"Eğer bir daha sana bir şey sorarsam, artık benimle arkadaşlık etmezsin! Tarafımdan yeterince özür dilemede bulundum."
Musa dedi ki: "Eğer bundan sonra sana bir şey sorarsam, artık bana arkadaş olma, benden sana özür ulaştı; o zaman benden ayrılabilirsin."
(Musa) şöyle demişti: "Bundan sonra sana bir şey sorarsam artık benimle arkadaşlık etme! Elbette benim tarafımdan (ileri sürebilecek) mazeretin sonuna ulaştın."
"Sana daha başka bir şey sorarsam o zaman artık benimle arkadaş olma.
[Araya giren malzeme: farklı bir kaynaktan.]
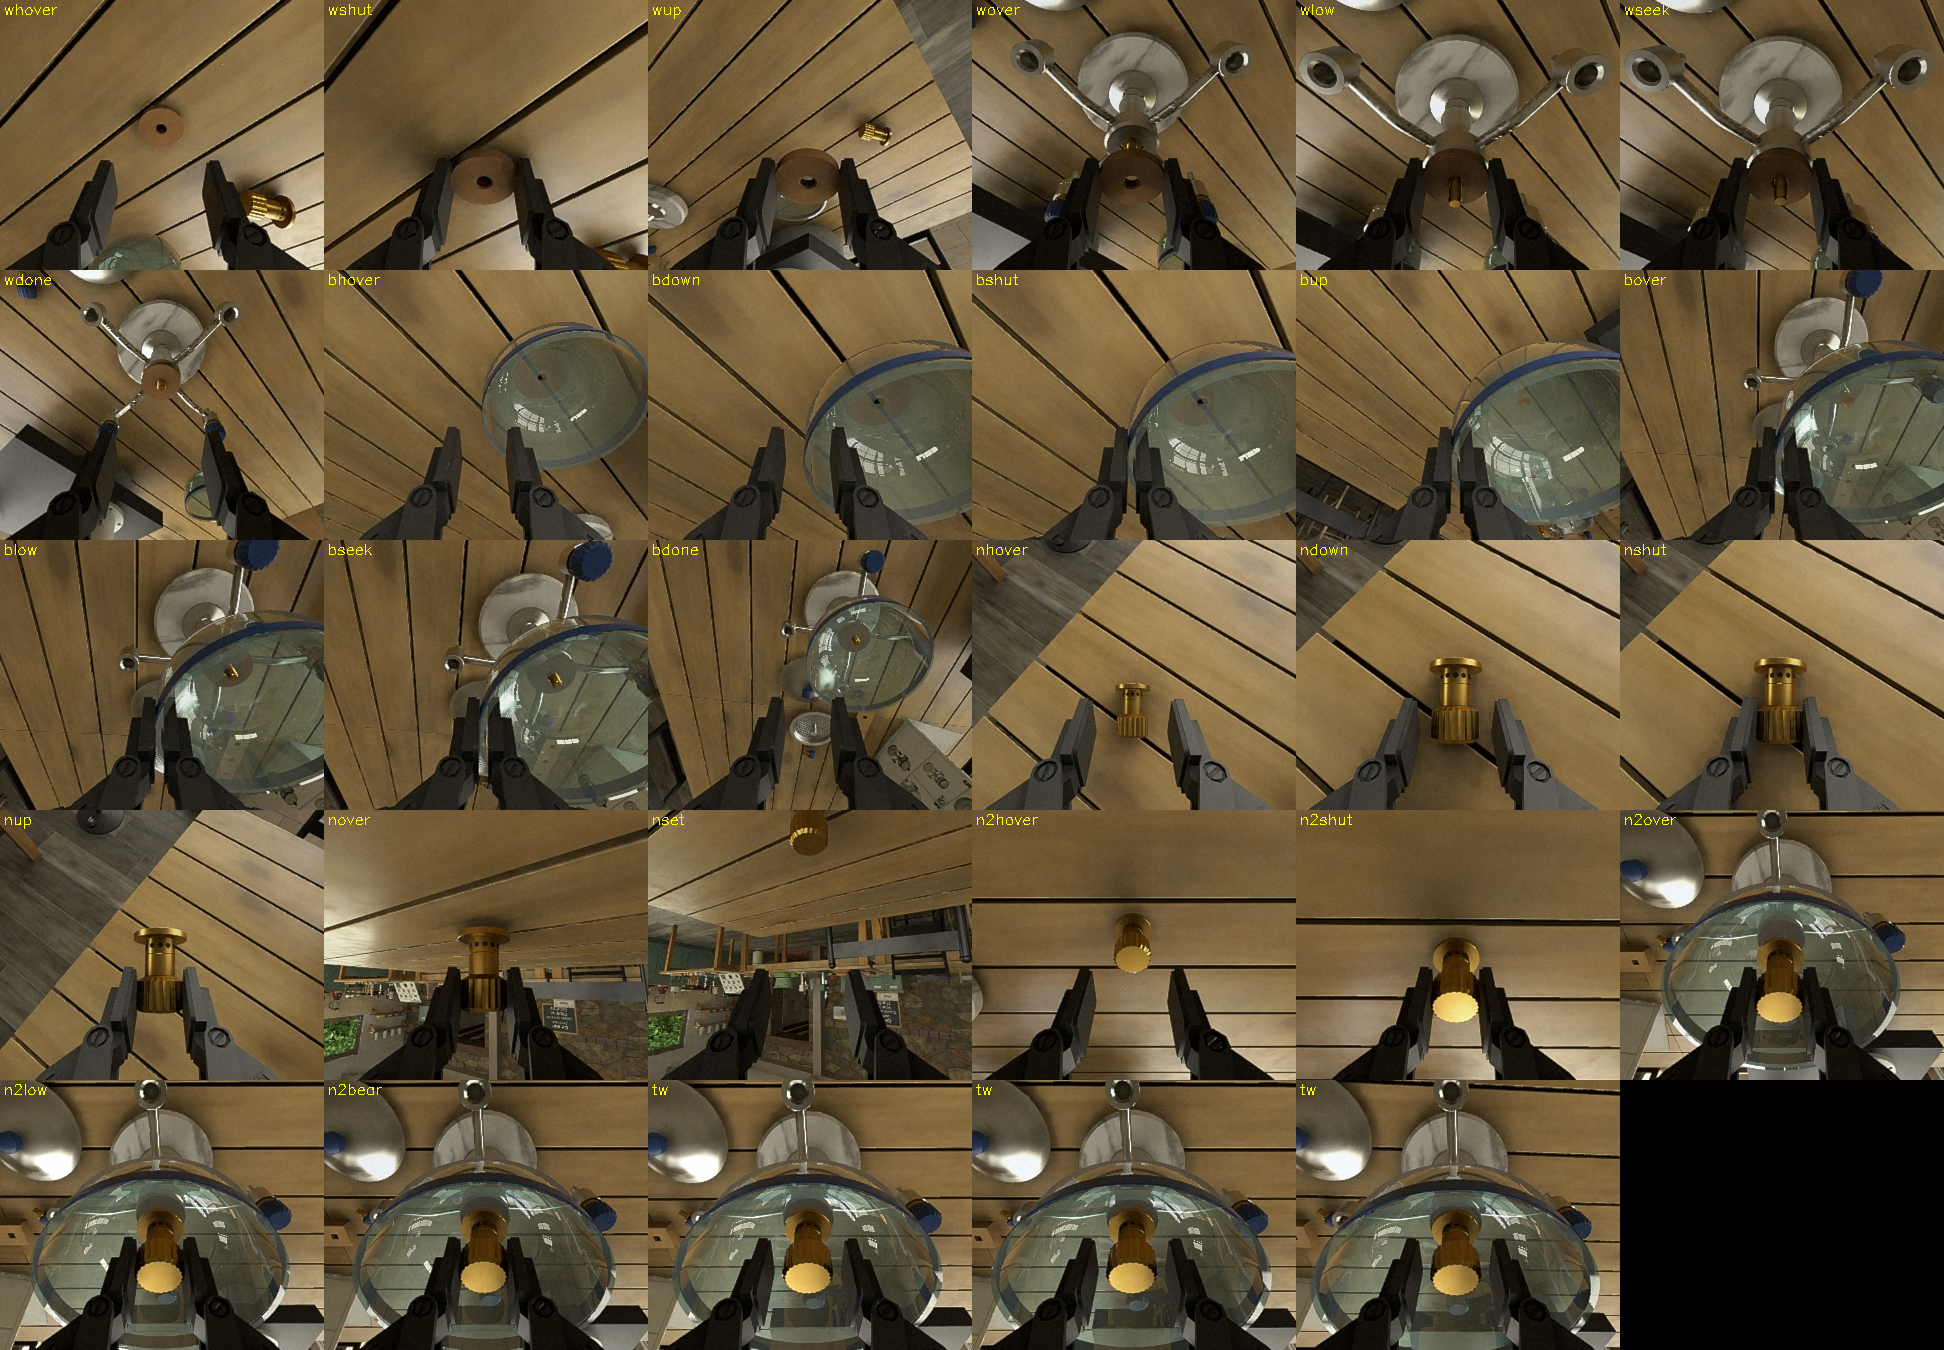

Benden yeterli özür dinledin" dedi.
"Eğer bir daha sana bir şey sorarsam, artık benimle arkadaşlık etmezsin! Tarafımdan* yeterince özür dilemede bulundum."
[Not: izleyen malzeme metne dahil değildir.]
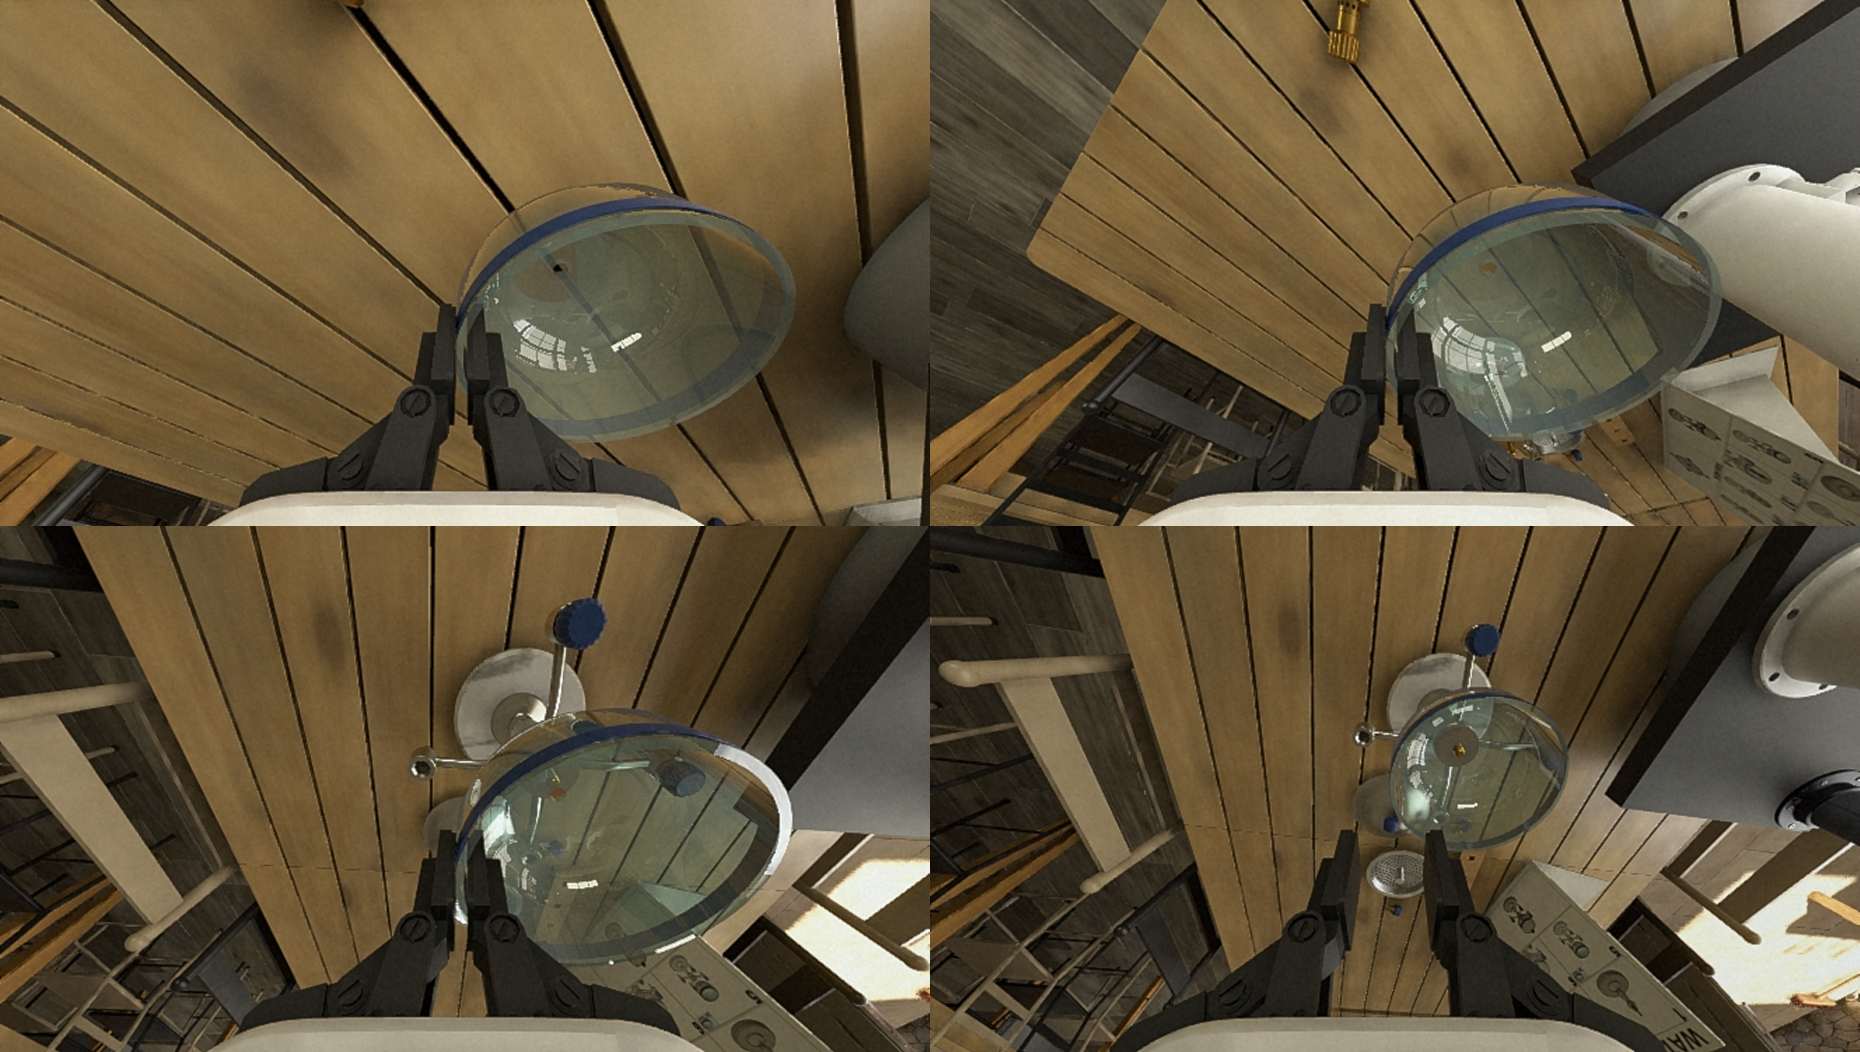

Musa dedi ki "Bir daha sana bir şey sorarsam benimle arkadaşlığı bitir; artık senden özür dileme hakkım bitmiş olur."
Dedi ki: "Bundan sonra sana bir şey sorarsam, artık benimle arkadaşlık etme; yeterince özür duydun benden!"
(Musa) "Bundan sonra eğer sana herhangi bir şey soracak olursam artık benimle arkadaşlık yapma; zaten benden yeterince özür işittin."
Musa dedi ki: "Eğer bundan sonra sana bir şey sorarsam artık bana arkadaşlık etme. Vallahi, öyle bir durumda benden ayrılmakta mazur sayılacaksın."
(Musa:) "Bundan sonra sana bir şey soracak olursam, artık benimle arkadaşlık etme. Benden yana bir özre ulaşmış olursun" dedi.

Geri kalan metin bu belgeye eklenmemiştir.